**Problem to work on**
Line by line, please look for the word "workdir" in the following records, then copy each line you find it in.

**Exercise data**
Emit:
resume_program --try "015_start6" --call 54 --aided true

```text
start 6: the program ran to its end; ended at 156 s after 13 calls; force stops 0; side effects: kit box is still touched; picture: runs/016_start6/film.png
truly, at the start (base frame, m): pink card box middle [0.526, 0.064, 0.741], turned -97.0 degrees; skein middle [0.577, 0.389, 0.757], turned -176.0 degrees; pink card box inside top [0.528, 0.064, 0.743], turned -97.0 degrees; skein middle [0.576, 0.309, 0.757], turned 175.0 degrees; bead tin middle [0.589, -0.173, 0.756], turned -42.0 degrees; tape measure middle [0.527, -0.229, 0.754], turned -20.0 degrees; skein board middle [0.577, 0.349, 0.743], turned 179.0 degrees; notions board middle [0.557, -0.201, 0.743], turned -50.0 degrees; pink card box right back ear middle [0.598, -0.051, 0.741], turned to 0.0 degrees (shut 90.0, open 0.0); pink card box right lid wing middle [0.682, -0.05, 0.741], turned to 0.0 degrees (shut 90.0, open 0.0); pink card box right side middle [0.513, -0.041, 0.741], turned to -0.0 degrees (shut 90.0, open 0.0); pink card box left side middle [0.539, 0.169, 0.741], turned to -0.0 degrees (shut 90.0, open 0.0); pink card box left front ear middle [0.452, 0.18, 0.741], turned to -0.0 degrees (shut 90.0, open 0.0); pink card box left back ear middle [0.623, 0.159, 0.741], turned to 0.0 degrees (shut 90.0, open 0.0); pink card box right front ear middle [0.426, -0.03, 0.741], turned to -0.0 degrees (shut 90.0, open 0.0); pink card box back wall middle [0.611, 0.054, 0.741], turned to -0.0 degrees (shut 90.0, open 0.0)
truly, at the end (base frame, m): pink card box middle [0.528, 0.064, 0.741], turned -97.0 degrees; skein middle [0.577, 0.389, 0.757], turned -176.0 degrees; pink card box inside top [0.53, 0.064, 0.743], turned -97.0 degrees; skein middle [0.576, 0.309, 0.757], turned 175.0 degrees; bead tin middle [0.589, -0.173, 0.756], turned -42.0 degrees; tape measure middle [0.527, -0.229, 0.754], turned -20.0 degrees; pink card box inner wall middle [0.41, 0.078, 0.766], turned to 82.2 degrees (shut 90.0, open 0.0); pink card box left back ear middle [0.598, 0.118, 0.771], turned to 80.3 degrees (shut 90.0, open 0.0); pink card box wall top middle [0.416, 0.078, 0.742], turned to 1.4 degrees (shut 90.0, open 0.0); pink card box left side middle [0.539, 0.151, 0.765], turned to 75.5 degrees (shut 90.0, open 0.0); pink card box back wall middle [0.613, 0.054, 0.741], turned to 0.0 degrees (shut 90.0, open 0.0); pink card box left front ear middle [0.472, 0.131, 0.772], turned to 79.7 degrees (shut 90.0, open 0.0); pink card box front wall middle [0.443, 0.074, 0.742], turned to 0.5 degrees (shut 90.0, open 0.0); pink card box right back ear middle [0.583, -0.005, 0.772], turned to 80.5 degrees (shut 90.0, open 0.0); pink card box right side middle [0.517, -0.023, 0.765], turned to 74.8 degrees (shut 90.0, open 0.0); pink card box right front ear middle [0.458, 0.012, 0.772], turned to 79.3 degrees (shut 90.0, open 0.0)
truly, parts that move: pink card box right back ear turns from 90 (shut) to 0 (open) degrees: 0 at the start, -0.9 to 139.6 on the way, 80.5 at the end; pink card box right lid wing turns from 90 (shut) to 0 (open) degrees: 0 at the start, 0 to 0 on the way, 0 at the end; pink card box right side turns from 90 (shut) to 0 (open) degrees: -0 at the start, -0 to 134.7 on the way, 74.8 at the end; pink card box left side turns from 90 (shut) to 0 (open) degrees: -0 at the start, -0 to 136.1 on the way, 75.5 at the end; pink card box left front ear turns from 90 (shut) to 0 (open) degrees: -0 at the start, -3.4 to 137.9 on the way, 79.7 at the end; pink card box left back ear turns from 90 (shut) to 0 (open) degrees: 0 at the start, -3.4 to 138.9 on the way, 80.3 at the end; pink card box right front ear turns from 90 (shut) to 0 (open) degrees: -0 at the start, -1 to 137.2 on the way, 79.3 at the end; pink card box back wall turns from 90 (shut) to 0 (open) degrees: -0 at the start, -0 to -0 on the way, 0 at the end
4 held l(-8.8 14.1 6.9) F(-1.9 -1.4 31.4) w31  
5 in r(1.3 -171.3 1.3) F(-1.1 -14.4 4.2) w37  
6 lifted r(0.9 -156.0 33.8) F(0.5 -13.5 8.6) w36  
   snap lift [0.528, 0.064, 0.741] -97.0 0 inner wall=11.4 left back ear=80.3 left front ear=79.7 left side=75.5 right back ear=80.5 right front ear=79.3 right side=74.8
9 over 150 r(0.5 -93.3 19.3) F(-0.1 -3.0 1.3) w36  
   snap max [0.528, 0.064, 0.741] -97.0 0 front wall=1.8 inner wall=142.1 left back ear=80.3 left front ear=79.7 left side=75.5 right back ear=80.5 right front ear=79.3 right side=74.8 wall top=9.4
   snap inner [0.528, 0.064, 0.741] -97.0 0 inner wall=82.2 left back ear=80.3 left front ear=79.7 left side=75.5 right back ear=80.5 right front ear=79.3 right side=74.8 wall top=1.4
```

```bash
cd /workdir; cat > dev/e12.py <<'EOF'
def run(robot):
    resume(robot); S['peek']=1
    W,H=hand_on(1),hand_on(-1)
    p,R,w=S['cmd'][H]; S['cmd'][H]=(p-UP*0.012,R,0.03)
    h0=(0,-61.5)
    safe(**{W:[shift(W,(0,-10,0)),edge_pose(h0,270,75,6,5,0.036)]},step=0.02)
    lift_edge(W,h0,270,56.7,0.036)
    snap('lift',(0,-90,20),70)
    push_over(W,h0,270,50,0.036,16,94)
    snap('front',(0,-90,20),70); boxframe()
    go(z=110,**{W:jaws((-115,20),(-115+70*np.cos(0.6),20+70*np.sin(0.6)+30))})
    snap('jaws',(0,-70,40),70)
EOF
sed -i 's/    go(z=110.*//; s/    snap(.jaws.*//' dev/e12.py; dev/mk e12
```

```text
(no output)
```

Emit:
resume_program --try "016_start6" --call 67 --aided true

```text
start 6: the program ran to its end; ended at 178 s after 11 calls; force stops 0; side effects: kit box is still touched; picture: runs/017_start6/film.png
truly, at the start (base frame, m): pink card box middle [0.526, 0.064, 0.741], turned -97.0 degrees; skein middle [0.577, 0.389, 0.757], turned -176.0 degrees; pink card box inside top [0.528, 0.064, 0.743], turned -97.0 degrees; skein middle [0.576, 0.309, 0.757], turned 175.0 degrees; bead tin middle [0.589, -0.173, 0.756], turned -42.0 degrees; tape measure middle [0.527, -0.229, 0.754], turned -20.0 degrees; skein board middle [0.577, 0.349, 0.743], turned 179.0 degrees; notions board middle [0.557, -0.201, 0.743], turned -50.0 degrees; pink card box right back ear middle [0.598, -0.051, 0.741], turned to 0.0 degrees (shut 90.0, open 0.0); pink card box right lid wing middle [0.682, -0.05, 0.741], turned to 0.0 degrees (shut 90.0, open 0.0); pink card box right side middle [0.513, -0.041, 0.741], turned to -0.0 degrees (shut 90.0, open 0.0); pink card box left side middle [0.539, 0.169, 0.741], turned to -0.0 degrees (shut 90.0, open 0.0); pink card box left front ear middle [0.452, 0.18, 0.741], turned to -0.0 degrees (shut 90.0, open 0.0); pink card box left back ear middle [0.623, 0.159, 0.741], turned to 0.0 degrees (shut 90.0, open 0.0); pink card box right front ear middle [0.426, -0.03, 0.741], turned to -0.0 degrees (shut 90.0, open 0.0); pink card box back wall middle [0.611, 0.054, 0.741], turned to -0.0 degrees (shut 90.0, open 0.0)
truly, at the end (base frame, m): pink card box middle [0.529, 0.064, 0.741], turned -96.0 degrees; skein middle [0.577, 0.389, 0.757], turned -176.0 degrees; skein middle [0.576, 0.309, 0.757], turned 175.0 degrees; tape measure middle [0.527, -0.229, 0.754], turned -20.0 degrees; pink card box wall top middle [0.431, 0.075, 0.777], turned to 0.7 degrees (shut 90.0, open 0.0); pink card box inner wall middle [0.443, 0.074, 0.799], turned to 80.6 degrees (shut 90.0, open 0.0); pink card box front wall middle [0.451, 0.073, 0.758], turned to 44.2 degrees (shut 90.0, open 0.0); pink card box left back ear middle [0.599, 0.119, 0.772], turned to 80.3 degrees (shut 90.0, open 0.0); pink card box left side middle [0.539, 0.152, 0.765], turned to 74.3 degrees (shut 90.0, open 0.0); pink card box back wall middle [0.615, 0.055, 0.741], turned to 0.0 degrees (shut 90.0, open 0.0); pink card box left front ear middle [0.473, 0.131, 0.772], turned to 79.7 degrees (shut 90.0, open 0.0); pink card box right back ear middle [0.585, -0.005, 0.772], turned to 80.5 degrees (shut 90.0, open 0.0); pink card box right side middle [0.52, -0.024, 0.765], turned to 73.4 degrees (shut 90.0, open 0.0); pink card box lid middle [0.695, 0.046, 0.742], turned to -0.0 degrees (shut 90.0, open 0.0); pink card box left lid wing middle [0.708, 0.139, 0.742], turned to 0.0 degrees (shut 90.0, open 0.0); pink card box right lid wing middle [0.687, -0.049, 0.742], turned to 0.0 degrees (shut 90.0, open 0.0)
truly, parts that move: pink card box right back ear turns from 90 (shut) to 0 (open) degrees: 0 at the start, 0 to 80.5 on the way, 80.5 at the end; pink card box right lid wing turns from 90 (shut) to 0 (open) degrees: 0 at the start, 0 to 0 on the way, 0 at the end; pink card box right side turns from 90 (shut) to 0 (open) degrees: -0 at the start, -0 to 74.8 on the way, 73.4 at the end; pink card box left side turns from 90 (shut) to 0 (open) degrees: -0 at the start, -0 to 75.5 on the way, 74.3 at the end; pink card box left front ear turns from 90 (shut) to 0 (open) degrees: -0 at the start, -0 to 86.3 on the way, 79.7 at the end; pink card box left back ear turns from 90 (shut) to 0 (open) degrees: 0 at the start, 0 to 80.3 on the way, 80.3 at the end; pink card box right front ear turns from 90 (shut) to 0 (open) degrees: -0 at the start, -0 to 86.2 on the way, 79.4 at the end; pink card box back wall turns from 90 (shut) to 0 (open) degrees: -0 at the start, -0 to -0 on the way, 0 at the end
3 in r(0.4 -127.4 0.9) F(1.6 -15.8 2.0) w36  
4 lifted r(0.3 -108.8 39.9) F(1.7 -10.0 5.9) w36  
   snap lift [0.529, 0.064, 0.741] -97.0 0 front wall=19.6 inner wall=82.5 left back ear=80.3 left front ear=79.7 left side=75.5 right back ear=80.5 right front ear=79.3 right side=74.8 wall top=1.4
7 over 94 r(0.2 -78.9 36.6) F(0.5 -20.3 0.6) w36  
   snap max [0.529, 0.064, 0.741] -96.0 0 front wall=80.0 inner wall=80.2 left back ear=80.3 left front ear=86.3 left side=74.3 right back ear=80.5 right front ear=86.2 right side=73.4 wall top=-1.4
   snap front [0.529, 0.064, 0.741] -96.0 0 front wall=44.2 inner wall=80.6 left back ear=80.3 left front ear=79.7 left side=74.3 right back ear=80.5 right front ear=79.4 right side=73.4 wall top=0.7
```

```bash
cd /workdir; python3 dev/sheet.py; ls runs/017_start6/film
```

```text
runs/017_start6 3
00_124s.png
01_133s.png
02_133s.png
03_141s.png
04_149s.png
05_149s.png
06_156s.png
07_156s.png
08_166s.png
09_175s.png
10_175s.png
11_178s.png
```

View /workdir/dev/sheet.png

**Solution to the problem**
cd /workdir; cat > dev/e12.py <<'EOF'
cd /workdir; python3 dev/sheet.py; ls runs/017_start6/film
View /workdir/dev/sheet.png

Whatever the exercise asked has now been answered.